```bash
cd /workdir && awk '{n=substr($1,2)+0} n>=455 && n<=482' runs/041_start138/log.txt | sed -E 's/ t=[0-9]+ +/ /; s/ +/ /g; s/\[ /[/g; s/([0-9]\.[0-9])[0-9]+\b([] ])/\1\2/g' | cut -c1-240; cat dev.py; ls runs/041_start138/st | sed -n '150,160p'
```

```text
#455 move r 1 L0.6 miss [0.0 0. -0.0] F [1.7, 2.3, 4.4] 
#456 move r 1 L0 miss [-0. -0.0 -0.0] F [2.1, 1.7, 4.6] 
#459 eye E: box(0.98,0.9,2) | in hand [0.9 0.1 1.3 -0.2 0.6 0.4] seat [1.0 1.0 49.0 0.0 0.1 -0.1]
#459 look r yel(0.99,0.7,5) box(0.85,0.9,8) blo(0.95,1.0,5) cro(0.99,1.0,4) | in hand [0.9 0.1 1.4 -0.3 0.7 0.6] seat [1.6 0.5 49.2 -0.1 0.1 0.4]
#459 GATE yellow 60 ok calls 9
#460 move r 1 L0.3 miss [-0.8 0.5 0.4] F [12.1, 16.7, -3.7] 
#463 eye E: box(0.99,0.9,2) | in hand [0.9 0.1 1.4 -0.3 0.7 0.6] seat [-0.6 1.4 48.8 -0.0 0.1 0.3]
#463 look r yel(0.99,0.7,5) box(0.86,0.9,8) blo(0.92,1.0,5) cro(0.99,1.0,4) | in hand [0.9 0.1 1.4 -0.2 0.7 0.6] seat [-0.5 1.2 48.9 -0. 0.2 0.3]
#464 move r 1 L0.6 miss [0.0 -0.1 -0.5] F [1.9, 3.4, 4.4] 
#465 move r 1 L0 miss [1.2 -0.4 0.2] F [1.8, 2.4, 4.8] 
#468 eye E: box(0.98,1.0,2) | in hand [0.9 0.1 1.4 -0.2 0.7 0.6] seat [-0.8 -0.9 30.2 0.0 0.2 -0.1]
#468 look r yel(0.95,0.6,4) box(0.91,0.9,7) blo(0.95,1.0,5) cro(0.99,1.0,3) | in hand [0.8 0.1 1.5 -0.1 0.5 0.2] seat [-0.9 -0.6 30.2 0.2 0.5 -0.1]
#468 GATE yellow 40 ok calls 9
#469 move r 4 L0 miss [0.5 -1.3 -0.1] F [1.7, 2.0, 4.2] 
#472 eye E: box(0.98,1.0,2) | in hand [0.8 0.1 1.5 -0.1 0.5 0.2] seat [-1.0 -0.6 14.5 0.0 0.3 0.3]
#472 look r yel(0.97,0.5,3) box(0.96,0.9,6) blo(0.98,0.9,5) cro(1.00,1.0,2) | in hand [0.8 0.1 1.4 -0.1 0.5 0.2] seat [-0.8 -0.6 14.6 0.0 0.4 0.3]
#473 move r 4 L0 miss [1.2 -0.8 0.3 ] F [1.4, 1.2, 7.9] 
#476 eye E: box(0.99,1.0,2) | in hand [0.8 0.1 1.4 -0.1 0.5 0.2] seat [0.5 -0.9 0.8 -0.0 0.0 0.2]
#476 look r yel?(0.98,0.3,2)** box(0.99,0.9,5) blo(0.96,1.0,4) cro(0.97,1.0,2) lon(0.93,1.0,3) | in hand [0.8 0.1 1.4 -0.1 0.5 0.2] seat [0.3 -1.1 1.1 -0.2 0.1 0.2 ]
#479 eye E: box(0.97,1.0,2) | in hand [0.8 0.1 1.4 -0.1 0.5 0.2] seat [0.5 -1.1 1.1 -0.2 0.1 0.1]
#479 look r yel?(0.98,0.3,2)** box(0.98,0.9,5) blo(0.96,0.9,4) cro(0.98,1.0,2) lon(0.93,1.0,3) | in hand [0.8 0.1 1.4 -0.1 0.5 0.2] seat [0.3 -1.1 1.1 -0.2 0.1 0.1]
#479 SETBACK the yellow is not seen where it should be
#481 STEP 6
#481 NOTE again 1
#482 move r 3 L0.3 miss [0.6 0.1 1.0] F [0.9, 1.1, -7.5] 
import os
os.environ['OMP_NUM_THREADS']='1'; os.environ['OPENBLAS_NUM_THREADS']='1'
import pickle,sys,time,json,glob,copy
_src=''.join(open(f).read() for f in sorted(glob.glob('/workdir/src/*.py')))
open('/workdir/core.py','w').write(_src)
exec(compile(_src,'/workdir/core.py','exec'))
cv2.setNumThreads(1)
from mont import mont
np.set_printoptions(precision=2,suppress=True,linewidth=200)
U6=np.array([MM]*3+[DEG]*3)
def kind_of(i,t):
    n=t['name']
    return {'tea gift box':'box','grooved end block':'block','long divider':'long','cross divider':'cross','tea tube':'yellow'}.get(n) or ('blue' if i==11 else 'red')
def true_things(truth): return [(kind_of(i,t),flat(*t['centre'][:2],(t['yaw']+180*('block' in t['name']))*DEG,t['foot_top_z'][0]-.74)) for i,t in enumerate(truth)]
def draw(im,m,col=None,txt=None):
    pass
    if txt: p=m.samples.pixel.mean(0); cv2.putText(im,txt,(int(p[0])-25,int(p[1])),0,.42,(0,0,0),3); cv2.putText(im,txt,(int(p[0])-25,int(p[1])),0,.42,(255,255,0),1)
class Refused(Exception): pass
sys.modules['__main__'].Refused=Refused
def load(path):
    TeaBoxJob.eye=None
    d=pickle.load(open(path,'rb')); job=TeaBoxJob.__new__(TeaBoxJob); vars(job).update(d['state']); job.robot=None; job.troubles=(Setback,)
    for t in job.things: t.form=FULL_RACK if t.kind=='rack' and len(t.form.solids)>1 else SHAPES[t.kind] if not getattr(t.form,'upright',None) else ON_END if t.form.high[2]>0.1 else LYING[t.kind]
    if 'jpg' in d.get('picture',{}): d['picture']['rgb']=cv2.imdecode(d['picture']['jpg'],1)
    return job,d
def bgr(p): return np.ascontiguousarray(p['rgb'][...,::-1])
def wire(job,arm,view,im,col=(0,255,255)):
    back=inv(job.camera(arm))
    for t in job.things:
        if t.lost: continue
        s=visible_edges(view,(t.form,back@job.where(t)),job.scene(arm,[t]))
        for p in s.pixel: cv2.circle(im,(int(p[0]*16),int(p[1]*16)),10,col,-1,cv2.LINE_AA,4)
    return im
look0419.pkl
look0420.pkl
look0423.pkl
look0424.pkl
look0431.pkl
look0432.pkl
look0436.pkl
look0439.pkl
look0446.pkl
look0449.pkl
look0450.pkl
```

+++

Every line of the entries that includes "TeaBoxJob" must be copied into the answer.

    TeaBoxJob.eye=None
    d=pickle.load(open(path,'rb')); job=TeaBoxJob.__new__(TeaBoxJob); vars(job).update(d['state']); job.robot=None; job.troubles=(Setback,)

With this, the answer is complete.